Comme il est impossible de ne pas être séduit par Grofield, il est vain de ne pas succomber au swing de The Score, qui est un livre qu'on ne peut littéralement plus lâcher une fois qu'on l'a commencé. Qu'importe alors, en vérité, qu'il soit moins sophistiqué, renversant, ou plus linéaire, classique, que The Hunter ou The Outfit, c'est un "page-turner" imparable, divertissant, euphorisant. Et si on peut en sortir un peu frustré, c'est sans doute la meilleure preuve de sa réussite. Quand on en veut plus, n'est-ce pas le signe qu'on a été complètement happé ?
*
La partie strictement graphique de The Score réserve une autre surprise (que ne révèle pas les scans de planches que j'ai pu trouvés et avec lesquels j'ai illustrés cet article) puisqu'en plus du  noir et blanc, Cooke a abandonné le bleu qui les accompagnés par de l'orange. C'est de prime abord déroutant là encore, mais cela se justifie par le fait que la majeure partie de l'action se déroule en journée, dans une région ensoleillée, et où la chaleur joue un rôle important (notamment sur les nerfs des protagonistes). Les effets qui en sont tirés sont intelligemment exploités, notamment quand la situation dégénère et qu'une série d'explosions va illuminer le théâtre des opérations (je reste allusif pour ne pas gâcher la surprise...).
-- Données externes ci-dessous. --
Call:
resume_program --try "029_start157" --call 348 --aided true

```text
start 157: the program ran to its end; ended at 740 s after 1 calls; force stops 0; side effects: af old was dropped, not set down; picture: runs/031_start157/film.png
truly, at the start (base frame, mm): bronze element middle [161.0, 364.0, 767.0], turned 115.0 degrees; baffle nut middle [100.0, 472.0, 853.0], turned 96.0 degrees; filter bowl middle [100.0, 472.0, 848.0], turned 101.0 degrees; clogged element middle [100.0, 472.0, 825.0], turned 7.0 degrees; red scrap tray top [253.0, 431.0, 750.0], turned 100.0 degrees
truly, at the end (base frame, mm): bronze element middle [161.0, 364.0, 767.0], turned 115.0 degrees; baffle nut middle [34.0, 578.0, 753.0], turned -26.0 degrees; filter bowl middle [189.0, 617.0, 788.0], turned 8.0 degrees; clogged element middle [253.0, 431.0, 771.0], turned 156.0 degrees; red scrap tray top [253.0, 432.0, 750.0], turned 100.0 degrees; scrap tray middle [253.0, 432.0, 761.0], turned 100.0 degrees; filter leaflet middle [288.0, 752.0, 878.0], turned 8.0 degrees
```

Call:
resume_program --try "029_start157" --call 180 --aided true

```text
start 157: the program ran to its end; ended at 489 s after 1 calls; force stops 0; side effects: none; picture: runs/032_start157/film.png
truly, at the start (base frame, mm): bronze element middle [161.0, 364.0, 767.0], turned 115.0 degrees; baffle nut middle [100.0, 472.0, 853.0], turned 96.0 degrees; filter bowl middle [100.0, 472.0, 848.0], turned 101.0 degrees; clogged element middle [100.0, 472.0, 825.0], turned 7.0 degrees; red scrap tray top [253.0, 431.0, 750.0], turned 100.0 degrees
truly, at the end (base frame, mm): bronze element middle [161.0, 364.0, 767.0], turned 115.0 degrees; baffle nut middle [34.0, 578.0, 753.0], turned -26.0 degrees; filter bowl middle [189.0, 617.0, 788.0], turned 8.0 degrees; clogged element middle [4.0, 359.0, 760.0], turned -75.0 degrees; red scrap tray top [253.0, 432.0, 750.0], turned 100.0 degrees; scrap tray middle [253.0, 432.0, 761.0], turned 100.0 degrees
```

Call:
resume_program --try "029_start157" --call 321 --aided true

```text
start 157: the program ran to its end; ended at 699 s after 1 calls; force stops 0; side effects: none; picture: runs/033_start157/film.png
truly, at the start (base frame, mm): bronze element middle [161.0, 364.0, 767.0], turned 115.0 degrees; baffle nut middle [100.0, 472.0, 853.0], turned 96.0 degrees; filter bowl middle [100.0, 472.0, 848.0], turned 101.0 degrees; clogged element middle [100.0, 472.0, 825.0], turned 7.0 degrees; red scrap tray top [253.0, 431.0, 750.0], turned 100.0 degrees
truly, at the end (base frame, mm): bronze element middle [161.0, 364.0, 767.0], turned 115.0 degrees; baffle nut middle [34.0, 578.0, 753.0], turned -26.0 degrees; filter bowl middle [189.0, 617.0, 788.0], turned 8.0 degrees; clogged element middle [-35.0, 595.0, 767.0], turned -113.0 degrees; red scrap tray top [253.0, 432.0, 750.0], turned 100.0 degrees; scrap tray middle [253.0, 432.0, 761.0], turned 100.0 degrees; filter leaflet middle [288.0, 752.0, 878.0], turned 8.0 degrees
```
Par ailleurs, encore plus que dans les deux tomes précédents, le lecteur pourra se régaler avec la représentation des années 50 que livre Cooke : on s'y croirait tant la précision avec laquelle il dessine les accessoires, les véhicules, les vêtements, les décors d'époque est impressionnante de réalisme.

Un détail par-ci (le réveil Travelux), une référence cinéphile par-là (l'affiche du film Un monde fou, fou, fou de Stanley Kramer - qui raconte comment un gangster avant de mourir révèle à un groupe de personnes qu'il a caché un magot, déclenchant une folle course-poursuite), le nom d'une compagnie de téléphone, les imprimés sur les rideaux, les stations-services Ekonomee... Et aussi bien sûr les somptueuses tenues et coiffures des femmes !
Jean, la maîtresse d'Edgars.

Mais tout cela ne serait que joli si ce n'était pas surtout si bien conduit dans l'art séquentiel. Si vous ignorez qu'il s'agit d'une adaptation d'un roman, c'est impossible de le deviner, la transposition étant si raffinée, subtile qu'elle est indécelable. Ce n'est pas un roman mis en images, mais une vraie bande dessinée dont l'auteur exploite parfaitement le langage qui lui est propre. Pas de pavé de texte indigeste, pas de dialogue ampoulé, d'attitude forcée, mais une fluidité diabolique pour passer de l'action au dialogue, pour ménager le tempo entre nervosité et calme : magistral comme une leçon de storytelling prodiguée par un grand maître.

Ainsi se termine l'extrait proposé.